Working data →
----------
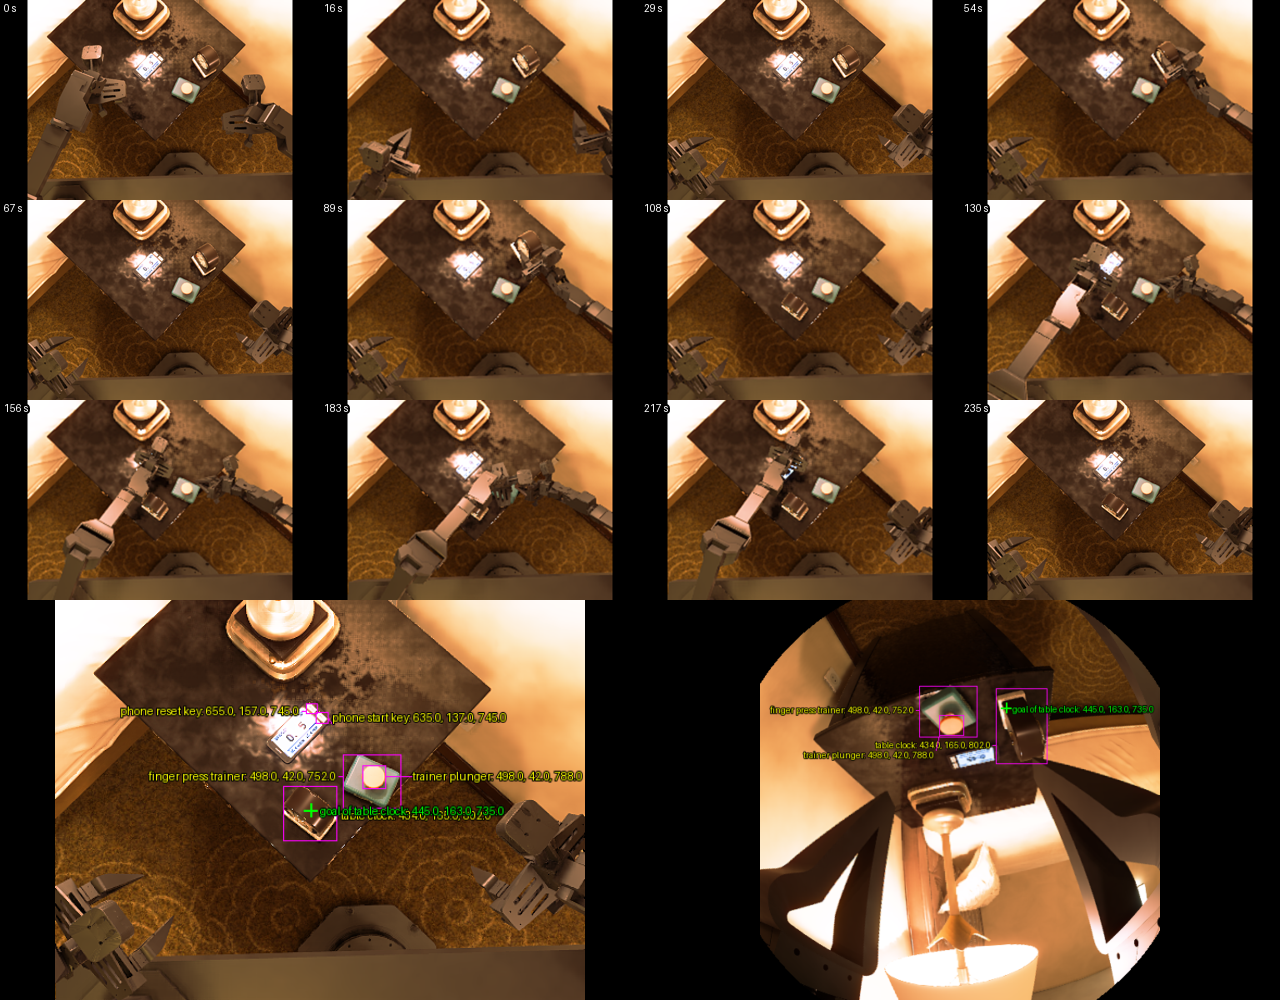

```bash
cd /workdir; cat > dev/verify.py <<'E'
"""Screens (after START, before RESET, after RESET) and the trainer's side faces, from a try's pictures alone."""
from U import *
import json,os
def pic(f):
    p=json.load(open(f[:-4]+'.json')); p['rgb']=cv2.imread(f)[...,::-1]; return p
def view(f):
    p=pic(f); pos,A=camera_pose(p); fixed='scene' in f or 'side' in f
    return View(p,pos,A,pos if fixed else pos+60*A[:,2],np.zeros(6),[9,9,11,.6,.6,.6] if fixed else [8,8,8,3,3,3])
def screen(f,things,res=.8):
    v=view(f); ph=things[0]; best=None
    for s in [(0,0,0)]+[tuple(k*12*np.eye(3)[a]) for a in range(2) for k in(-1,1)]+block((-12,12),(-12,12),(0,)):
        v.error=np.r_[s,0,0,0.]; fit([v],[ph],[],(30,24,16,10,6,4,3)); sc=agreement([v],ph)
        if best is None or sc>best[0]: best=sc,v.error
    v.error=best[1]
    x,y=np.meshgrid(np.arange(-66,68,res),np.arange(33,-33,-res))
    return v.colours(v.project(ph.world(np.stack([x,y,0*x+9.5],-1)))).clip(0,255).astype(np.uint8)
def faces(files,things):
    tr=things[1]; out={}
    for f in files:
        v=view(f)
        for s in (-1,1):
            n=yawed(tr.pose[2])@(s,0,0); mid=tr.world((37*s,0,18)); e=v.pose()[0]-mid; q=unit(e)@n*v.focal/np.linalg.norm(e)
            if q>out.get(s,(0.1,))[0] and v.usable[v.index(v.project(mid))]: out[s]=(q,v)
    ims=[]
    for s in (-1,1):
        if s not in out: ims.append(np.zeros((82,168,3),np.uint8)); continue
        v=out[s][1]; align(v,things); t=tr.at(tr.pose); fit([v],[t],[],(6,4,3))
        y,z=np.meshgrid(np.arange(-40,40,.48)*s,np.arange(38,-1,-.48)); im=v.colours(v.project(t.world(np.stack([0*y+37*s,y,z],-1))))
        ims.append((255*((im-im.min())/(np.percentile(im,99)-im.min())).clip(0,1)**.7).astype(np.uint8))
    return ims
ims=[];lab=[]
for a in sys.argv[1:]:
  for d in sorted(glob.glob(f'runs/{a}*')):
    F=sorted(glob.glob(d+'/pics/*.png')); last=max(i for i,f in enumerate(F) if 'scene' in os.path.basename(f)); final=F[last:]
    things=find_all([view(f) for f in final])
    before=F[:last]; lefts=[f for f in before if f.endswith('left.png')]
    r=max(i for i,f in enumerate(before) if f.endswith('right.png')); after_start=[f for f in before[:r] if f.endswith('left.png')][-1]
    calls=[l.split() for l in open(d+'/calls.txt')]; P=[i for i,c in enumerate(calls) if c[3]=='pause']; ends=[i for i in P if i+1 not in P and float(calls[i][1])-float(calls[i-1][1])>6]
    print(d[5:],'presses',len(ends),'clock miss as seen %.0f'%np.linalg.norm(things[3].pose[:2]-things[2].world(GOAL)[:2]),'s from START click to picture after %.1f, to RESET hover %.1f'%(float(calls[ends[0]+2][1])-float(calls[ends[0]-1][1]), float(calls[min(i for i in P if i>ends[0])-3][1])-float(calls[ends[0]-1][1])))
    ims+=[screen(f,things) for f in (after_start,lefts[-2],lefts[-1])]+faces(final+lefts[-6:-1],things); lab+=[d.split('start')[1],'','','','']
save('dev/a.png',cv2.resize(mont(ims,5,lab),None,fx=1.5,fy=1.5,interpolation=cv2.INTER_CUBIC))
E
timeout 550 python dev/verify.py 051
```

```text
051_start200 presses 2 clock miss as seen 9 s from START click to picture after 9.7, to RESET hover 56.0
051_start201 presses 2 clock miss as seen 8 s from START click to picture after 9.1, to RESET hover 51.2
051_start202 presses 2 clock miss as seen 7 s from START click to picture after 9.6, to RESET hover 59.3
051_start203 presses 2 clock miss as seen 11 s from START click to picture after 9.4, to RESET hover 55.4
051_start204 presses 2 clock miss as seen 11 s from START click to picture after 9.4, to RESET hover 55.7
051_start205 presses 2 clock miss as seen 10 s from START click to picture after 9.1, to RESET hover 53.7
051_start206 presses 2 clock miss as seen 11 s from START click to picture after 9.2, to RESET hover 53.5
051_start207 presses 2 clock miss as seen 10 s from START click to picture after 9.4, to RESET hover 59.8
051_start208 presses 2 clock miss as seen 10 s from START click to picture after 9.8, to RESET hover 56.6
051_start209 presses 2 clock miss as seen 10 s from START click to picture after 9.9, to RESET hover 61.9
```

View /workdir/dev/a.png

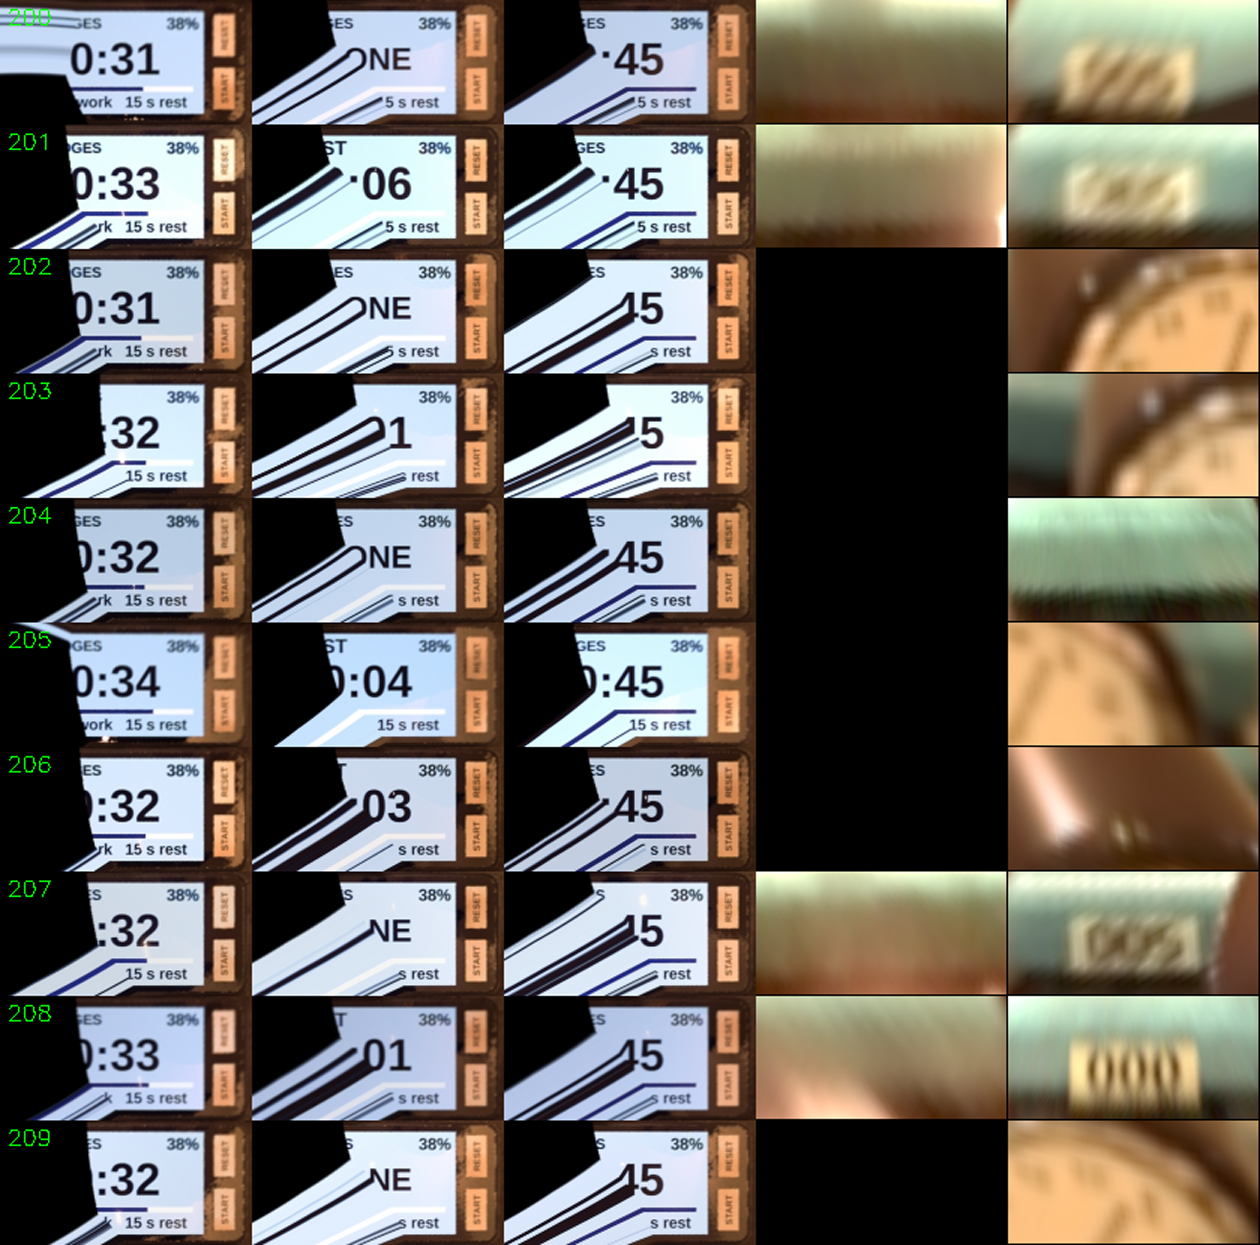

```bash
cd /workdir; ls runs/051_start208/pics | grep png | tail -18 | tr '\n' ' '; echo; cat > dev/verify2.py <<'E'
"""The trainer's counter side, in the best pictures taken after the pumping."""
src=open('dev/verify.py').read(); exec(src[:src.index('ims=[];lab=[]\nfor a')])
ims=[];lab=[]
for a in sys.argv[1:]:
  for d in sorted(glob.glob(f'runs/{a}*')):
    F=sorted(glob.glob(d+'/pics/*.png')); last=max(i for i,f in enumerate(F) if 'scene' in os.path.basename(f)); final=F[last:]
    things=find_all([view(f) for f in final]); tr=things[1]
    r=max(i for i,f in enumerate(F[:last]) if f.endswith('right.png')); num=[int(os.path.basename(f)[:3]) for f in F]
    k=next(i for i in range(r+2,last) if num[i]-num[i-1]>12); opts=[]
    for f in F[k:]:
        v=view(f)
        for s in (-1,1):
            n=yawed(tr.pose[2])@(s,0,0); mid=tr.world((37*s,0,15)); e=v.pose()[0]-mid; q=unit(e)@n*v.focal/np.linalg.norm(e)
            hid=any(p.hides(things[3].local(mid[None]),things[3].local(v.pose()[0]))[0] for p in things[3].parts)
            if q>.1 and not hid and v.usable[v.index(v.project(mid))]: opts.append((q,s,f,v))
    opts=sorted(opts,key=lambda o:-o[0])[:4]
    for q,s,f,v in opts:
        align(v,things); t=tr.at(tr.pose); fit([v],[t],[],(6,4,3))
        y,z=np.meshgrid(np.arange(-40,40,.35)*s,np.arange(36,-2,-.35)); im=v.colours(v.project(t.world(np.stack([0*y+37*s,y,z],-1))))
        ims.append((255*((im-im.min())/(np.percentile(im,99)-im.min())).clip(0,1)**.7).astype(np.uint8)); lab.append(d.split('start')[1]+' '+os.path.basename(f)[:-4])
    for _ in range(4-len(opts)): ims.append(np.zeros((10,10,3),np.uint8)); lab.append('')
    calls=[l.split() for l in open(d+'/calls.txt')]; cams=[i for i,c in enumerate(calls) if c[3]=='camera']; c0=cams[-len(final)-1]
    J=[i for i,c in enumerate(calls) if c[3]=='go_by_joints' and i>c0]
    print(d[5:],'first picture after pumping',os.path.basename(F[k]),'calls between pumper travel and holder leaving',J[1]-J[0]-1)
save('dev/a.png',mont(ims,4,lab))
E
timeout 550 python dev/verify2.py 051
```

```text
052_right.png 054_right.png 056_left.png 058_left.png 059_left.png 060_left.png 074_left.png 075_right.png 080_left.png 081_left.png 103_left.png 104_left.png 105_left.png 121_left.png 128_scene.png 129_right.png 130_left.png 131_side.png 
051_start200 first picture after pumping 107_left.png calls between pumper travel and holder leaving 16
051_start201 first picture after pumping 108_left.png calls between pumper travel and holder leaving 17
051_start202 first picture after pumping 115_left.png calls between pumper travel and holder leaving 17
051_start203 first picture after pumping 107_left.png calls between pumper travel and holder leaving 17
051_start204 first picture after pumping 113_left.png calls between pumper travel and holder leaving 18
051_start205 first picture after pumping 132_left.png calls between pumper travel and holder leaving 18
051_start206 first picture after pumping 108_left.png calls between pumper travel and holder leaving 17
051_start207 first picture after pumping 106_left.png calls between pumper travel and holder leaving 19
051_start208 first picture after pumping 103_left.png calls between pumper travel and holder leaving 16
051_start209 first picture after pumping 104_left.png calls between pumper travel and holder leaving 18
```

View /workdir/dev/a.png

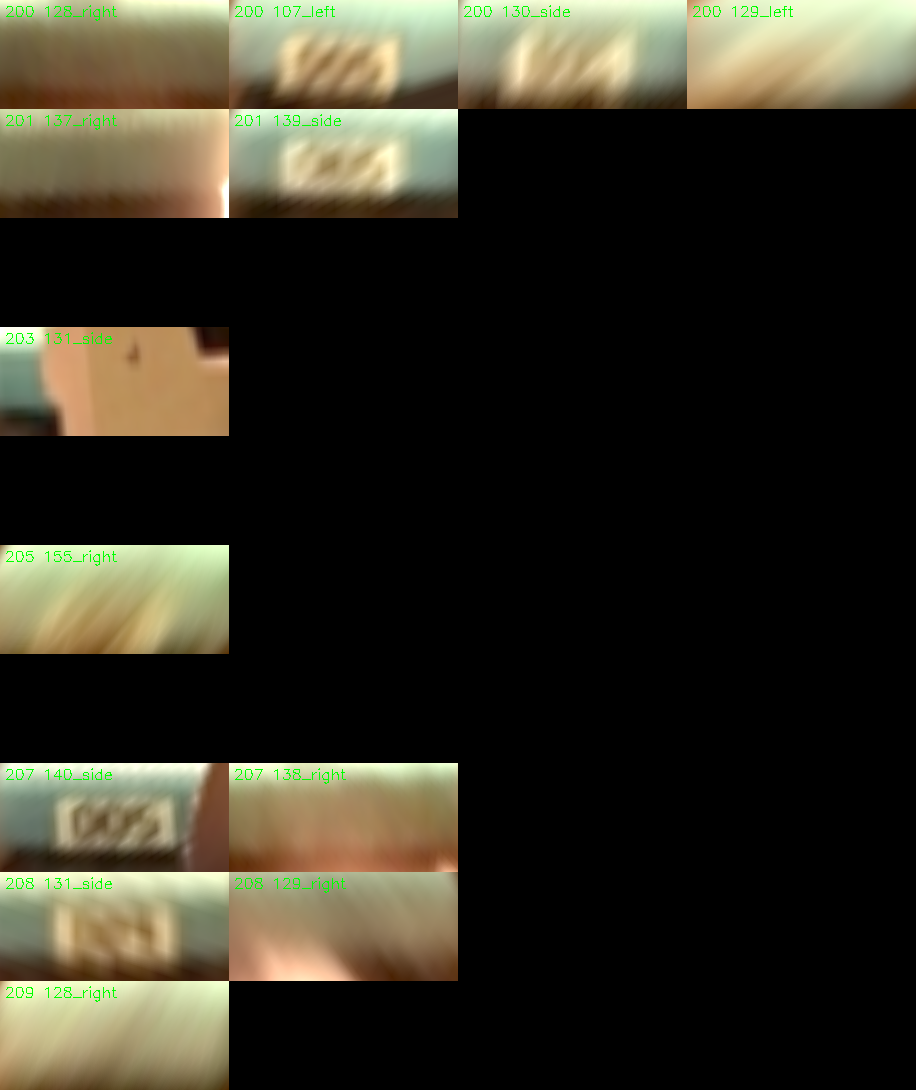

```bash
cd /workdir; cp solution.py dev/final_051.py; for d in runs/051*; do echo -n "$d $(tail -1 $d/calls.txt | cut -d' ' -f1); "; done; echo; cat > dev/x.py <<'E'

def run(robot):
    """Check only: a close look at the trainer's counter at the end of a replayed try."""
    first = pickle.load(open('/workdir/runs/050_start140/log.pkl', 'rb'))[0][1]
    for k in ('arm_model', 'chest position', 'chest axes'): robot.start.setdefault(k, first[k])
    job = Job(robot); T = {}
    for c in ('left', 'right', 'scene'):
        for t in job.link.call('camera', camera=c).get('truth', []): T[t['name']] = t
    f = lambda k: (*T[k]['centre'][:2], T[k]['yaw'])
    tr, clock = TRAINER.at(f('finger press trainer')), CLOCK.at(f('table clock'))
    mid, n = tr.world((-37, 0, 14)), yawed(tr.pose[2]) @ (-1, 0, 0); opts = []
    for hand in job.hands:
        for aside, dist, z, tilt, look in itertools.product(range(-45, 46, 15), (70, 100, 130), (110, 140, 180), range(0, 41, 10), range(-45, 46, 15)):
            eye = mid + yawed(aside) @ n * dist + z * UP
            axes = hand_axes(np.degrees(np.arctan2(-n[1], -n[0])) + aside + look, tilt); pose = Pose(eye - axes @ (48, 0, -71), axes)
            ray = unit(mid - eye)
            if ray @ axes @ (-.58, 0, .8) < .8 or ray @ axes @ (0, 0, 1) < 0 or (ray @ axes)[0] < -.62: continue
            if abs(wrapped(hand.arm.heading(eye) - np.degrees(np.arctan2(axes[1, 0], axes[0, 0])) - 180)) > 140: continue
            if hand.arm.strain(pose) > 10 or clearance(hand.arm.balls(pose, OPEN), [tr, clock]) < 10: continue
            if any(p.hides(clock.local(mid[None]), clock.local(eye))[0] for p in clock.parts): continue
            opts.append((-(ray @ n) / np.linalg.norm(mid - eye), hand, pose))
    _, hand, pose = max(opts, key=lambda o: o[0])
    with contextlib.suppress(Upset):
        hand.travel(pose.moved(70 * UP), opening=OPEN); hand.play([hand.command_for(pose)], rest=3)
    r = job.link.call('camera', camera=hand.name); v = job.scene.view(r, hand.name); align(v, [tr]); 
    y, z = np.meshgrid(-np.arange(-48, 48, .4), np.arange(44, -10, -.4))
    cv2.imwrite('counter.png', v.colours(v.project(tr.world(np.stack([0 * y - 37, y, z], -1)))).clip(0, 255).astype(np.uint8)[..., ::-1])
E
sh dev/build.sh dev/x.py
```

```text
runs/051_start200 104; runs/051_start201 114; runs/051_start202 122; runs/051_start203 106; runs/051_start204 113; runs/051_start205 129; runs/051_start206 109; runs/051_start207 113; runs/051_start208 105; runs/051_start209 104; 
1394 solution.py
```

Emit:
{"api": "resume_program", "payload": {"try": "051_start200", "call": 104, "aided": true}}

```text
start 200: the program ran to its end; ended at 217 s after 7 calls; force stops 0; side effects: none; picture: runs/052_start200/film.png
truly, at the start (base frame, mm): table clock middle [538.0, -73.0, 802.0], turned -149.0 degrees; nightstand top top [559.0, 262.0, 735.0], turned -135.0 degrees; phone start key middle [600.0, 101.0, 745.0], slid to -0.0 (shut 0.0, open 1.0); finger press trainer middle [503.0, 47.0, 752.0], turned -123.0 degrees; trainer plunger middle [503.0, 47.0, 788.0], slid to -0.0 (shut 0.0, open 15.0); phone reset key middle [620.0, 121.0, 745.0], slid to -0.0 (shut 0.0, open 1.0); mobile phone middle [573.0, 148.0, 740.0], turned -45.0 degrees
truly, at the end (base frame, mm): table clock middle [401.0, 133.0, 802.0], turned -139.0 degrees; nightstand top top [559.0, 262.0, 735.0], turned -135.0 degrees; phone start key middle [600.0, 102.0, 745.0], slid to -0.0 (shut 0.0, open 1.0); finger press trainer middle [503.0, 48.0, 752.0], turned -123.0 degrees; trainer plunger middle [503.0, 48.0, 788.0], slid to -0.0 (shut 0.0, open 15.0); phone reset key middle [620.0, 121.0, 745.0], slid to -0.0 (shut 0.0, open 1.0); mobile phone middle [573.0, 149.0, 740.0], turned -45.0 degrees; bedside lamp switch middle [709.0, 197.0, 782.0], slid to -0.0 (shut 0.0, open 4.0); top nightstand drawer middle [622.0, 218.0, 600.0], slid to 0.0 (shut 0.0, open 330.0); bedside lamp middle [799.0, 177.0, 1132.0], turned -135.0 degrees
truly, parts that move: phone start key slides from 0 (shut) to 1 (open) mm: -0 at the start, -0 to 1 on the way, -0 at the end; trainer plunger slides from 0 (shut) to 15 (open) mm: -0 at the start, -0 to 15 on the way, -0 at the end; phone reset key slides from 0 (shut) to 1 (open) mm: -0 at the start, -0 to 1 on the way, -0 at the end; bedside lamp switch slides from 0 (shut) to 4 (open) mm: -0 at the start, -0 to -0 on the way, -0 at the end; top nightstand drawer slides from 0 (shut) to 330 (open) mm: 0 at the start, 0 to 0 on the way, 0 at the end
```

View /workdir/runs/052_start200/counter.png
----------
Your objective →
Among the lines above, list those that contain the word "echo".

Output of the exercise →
cd /workdir; ls runs/051_start208/pics | grep png | tail -18 | tr '\n' ' '; echo; cat > dev/verify2.py <<'E'
cd /workdir; cp solution.py dev/final_051.py; for d in runs/051*; do echo -n "$d $(tail -1 $d/calls.txt | cut -d' ' -f1); "; done; echo; cat > dev/x.py <<'E'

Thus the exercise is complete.